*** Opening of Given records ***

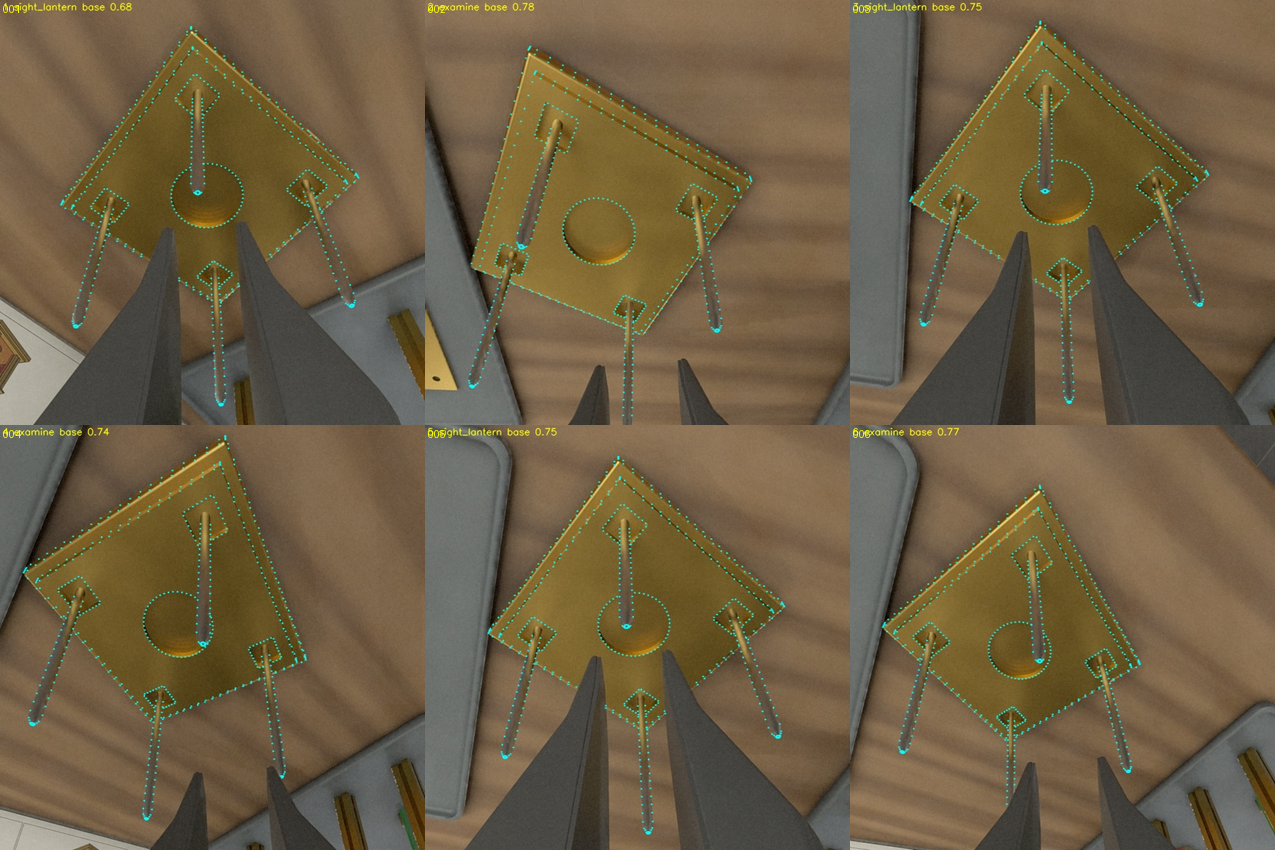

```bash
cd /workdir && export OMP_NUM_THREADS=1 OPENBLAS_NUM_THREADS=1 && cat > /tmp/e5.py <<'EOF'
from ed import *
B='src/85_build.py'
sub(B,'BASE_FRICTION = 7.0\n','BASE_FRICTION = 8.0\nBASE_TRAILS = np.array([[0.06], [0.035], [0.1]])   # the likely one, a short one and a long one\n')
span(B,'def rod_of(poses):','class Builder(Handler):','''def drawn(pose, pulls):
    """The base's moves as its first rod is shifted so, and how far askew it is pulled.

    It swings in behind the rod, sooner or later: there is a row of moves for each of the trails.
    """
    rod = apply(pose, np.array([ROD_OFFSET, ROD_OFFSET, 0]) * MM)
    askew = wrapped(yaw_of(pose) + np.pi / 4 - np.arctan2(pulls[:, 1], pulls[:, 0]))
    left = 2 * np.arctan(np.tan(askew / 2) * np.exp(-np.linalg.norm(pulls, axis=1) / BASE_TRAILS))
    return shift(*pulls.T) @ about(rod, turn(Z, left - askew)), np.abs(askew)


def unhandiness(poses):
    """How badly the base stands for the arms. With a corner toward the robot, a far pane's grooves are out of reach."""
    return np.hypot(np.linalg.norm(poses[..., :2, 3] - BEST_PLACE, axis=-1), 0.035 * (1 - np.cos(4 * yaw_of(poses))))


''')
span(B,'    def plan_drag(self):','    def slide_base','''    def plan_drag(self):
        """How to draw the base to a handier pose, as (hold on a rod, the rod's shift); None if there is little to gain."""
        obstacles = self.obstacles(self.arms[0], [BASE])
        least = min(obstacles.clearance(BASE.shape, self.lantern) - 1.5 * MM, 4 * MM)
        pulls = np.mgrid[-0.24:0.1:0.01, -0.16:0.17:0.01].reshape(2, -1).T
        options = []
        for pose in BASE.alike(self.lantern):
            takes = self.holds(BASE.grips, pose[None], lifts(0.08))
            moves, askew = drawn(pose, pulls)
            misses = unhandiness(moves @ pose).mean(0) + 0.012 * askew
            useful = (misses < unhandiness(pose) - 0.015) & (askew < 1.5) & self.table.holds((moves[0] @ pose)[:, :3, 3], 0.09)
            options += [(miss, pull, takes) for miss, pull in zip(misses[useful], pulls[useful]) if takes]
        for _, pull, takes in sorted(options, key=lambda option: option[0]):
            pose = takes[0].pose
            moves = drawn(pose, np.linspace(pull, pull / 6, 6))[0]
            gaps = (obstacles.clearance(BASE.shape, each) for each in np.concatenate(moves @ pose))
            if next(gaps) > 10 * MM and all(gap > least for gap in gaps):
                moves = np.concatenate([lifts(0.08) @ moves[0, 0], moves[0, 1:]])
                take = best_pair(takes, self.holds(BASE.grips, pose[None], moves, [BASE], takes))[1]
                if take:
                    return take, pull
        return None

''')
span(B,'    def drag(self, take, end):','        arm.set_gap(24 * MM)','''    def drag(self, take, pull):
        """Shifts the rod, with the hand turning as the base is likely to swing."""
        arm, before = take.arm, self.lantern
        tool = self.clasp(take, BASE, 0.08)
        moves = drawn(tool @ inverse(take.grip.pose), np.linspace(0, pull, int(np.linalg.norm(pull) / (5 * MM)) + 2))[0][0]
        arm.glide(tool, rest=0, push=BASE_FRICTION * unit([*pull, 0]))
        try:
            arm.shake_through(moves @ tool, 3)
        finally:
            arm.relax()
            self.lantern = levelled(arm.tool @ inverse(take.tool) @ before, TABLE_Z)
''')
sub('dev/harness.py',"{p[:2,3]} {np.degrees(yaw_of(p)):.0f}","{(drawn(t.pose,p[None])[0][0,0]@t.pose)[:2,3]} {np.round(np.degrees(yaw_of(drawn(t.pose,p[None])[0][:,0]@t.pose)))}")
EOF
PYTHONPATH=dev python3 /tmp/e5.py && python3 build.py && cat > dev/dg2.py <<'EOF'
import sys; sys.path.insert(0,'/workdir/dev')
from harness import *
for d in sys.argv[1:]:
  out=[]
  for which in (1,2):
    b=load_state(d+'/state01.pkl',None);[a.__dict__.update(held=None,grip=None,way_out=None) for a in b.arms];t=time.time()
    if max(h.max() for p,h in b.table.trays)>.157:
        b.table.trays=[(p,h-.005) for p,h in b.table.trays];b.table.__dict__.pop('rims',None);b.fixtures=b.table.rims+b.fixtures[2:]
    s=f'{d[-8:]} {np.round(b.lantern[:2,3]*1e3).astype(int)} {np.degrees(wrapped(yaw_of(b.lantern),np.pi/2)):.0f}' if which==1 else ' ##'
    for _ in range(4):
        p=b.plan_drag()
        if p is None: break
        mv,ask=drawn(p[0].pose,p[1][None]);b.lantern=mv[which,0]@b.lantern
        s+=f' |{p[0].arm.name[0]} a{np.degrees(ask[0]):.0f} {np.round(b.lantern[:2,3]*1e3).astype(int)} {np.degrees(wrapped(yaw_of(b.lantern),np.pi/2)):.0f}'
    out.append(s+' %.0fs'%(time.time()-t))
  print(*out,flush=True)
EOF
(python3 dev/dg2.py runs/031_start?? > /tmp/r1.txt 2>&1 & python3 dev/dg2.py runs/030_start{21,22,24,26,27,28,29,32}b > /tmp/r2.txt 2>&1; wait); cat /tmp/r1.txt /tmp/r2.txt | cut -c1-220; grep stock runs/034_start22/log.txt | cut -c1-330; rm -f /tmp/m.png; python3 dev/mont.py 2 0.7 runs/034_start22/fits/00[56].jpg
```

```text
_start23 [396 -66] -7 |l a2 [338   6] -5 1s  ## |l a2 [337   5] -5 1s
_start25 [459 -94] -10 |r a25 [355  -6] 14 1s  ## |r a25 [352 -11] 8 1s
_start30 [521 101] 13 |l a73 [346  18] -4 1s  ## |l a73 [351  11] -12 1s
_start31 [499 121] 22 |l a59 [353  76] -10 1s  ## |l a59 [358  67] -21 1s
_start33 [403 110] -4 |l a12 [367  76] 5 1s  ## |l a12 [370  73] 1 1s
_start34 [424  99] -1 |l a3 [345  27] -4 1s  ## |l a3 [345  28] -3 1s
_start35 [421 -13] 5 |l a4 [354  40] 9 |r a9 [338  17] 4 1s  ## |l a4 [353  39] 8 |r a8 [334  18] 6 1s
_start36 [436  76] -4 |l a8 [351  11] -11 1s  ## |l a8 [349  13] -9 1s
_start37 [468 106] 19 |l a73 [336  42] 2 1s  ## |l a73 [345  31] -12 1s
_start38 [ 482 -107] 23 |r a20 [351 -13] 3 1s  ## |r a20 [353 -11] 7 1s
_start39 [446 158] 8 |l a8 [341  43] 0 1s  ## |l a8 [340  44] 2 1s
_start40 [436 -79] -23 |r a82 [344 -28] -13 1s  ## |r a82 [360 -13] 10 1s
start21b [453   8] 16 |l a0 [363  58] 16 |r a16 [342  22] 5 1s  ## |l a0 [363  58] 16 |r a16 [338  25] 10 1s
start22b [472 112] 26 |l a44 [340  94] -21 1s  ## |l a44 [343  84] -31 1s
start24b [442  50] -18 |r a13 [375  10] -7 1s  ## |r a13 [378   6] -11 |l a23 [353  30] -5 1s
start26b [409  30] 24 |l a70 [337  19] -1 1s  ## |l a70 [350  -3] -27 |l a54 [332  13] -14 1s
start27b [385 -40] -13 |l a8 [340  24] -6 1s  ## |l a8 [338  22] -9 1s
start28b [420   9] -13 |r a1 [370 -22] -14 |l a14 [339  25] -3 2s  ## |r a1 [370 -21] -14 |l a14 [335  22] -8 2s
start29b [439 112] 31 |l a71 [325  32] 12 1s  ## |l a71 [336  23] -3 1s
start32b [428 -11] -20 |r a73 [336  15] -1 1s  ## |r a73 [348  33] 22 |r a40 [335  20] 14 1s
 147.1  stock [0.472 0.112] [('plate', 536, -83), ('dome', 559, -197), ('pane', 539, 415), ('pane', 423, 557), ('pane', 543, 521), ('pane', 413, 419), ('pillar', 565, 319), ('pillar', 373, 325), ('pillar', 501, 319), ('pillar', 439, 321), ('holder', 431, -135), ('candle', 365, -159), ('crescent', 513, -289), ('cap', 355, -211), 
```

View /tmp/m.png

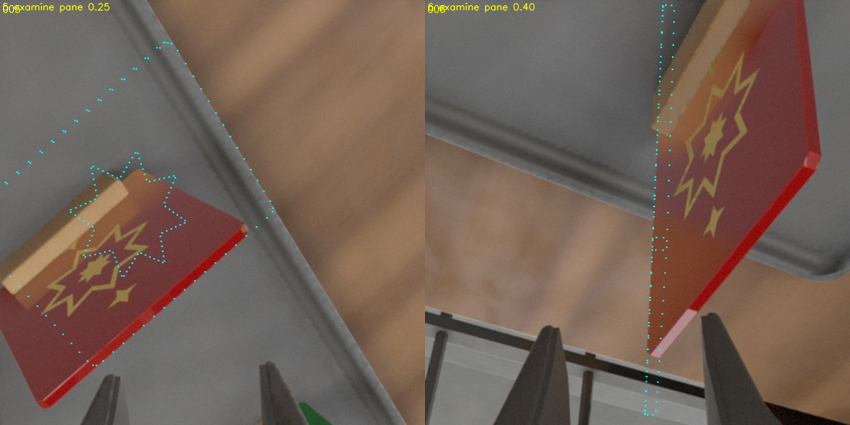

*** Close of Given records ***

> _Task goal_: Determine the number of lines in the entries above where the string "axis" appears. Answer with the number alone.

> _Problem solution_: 2